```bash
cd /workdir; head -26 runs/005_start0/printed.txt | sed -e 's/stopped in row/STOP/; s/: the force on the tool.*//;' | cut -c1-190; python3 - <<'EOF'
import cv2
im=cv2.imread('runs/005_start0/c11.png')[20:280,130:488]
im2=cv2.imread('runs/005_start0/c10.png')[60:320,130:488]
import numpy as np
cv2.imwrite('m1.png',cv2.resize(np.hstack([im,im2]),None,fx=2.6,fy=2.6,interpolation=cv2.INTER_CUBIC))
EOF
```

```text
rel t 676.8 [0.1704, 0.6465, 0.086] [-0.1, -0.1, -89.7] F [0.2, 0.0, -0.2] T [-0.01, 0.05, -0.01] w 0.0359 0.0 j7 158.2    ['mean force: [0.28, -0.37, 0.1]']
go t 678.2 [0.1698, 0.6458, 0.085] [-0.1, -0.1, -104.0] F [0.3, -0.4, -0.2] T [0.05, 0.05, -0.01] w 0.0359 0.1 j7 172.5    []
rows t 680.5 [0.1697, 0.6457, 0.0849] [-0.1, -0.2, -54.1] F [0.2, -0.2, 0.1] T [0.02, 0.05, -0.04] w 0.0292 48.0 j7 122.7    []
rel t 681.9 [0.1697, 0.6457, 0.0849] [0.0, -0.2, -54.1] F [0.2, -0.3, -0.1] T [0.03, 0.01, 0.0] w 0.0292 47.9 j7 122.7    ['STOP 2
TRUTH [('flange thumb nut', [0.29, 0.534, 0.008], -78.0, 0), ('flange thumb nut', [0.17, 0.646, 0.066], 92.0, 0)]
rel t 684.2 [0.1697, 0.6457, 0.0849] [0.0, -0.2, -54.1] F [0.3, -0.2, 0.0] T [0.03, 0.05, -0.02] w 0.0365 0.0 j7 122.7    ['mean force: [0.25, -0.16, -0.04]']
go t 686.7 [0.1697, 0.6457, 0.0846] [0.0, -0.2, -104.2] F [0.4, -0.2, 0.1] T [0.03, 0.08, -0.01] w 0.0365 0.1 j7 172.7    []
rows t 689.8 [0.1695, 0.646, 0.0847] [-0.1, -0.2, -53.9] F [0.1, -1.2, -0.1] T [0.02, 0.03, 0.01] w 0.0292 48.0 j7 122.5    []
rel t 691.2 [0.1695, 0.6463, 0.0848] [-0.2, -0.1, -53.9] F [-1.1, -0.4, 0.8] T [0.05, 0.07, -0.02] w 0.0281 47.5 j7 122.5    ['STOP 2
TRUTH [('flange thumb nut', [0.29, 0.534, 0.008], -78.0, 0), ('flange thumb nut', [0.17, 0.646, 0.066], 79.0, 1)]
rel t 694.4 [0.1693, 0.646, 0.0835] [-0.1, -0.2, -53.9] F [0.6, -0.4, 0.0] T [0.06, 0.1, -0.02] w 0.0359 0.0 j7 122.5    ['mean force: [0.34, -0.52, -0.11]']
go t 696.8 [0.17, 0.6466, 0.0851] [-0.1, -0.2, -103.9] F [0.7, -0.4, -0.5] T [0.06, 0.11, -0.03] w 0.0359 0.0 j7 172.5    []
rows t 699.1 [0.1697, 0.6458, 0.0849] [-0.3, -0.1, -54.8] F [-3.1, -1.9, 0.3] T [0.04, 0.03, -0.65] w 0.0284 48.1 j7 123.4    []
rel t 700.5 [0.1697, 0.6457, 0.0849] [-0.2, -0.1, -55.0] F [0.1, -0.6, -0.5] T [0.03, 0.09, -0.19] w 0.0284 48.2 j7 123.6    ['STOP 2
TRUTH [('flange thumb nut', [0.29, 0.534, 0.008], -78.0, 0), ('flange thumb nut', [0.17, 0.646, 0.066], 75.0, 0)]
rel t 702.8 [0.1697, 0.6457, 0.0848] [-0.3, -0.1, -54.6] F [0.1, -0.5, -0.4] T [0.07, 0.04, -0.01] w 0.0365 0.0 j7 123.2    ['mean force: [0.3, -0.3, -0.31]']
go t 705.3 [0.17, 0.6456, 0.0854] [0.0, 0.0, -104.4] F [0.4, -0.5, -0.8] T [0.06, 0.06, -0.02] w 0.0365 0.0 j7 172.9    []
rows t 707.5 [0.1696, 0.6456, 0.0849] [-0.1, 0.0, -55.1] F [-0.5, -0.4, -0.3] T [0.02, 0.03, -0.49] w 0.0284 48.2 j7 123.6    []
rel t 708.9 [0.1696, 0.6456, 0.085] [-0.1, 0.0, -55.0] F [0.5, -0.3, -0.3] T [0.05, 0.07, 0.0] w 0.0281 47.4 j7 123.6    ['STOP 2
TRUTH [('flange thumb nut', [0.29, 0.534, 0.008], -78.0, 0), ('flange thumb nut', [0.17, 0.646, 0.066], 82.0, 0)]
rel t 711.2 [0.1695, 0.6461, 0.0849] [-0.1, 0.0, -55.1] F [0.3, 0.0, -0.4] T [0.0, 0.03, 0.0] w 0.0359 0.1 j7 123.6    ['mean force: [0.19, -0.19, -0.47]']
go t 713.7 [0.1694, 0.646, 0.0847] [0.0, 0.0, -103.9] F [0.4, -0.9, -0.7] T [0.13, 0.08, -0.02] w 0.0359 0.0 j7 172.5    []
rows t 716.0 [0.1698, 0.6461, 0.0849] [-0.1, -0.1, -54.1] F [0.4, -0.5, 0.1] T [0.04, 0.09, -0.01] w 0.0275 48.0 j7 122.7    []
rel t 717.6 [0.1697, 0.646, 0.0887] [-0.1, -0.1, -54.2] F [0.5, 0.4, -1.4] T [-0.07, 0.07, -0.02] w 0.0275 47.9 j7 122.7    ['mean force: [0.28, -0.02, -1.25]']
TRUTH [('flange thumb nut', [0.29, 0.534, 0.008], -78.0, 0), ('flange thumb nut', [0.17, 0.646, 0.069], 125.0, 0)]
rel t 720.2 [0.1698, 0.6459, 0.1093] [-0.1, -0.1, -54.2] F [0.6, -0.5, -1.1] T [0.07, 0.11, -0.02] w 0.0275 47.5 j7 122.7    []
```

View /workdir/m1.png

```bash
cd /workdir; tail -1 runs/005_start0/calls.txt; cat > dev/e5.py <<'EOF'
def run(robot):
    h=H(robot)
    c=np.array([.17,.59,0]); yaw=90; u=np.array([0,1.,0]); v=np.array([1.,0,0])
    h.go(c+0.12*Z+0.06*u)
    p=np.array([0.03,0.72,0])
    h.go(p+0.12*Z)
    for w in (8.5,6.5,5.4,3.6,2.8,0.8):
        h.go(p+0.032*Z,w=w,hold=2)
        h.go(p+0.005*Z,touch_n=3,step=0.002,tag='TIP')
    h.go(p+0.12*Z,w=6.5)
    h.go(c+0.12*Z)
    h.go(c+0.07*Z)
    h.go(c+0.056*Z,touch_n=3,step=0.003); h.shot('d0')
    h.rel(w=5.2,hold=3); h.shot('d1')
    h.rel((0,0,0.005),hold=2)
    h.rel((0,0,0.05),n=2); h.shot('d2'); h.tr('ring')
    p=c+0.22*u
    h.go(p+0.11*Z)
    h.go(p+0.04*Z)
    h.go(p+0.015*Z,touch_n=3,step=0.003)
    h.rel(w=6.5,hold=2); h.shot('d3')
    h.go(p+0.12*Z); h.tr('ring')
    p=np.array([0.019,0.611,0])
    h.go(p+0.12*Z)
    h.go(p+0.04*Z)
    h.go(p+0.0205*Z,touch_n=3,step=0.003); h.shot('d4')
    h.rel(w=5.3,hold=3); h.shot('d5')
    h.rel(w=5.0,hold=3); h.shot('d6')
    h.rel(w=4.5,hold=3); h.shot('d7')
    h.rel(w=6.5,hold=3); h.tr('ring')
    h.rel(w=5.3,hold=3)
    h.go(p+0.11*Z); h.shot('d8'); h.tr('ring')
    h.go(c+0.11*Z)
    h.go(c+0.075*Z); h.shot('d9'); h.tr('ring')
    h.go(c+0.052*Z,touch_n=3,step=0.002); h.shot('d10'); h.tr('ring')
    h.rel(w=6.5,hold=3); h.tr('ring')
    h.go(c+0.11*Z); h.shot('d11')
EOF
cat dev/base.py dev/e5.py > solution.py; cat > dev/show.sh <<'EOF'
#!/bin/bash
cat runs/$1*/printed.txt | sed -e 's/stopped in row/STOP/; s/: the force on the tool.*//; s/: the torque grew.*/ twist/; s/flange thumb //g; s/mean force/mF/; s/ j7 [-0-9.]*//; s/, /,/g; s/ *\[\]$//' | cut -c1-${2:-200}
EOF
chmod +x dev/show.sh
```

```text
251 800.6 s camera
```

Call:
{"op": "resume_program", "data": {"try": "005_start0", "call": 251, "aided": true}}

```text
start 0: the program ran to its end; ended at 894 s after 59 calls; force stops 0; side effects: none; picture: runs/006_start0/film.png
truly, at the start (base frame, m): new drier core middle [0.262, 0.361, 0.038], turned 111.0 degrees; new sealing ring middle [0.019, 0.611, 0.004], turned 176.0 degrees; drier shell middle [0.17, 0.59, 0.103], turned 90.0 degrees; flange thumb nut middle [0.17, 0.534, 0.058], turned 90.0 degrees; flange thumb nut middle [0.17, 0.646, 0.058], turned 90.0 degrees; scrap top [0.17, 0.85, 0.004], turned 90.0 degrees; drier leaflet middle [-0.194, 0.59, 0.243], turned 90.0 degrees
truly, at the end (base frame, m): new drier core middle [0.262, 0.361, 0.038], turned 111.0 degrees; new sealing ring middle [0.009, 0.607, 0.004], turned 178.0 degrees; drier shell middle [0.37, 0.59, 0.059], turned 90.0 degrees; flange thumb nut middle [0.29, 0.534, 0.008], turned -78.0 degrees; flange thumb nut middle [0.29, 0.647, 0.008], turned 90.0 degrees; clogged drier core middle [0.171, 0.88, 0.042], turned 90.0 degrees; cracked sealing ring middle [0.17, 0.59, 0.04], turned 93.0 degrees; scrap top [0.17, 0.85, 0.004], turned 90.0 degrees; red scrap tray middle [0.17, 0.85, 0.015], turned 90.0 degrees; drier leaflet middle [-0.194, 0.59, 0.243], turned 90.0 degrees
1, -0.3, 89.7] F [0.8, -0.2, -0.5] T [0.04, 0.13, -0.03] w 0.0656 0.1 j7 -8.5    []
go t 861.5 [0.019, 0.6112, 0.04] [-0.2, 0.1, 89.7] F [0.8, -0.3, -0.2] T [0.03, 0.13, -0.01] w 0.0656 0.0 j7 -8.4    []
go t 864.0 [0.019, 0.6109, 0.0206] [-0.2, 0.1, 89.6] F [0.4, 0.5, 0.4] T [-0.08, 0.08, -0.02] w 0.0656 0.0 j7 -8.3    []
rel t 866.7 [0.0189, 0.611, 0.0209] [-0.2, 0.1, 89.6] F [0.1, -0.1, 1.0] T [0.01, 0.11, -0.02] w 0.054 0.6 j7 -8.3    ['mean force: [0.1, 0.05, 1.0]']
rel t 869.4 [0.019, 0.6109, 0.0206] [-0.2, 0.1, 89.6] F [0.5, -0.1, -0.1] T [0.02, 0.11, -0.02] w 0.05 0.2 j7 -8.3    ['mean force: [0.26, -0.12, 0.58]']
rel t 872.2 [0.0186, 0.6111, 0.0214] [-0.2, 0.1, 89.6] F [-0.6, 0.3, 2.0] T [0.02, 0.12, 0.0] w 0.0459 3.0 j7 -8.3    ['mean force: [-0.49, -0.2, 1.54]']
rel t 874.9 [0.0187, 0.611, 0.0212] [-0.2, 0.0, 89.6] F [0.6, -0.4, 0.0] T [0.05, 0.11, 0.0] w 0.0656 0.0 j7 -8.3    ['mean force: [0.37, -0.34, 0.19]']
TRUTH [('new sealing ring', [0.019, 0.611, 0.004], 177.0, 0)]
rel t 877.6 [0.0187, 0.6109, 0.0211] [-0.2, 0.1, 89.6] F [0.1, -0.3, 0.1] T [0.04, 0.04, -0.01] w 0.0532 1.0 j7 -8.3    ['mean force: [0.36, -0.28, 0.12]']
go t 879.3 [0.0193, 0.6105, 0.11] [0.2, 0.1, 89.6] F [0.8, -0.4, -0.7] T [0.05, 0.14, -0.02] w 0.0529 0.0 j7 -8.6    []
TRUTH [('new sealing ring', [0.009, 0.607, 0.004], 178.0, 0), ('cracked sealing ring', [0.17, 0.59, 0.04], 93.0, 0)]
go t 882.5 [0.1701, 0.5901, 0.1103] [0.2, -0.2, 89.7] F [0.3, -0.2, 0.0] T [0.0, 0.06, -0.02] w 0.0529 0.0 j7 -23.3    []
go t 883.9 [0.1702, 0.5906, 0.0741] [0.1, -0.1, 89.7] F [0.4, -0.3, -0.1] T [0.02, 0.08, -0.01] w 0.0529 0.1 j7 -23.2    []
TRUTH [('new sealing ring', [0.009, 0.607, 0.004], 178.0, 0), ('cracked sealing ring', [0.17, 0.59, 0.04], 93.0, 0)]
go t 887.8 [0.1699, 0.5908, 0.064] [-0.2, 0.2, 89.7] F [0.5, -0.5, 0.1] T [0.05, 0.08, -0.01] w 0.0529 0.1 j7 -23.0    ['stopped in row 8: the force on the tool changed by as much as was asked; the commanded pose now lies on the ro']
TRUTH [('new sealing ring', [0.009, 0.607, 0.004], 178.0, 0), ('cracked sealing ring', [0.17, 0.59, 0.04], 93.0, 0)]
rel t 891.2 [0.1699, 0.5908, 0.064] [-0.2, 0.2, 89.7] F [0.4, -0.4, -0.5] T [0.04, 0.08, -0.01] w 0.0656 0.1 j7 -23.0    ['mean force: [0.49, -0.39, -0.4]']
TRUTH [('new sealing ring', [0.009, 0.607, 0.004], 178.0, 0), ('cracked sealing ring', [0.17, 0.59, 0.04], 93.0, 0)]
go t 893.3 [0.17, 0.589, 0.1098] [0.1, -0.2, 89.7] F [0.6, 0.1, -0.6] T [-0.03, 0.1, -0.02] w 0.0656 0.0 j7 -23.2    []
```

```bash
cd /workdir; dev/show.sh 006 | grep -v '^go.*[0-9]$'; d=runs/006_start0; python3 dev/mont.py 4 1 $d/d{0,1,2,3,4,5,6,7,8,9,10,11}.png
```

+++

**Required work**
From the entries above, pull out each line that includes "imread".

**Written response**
im=cv2.imread('runs/005_start0/c11.png')[20:280,130:488]
im2=cv2.imread('runs/005_start0/c10.png')[60:320,130:488]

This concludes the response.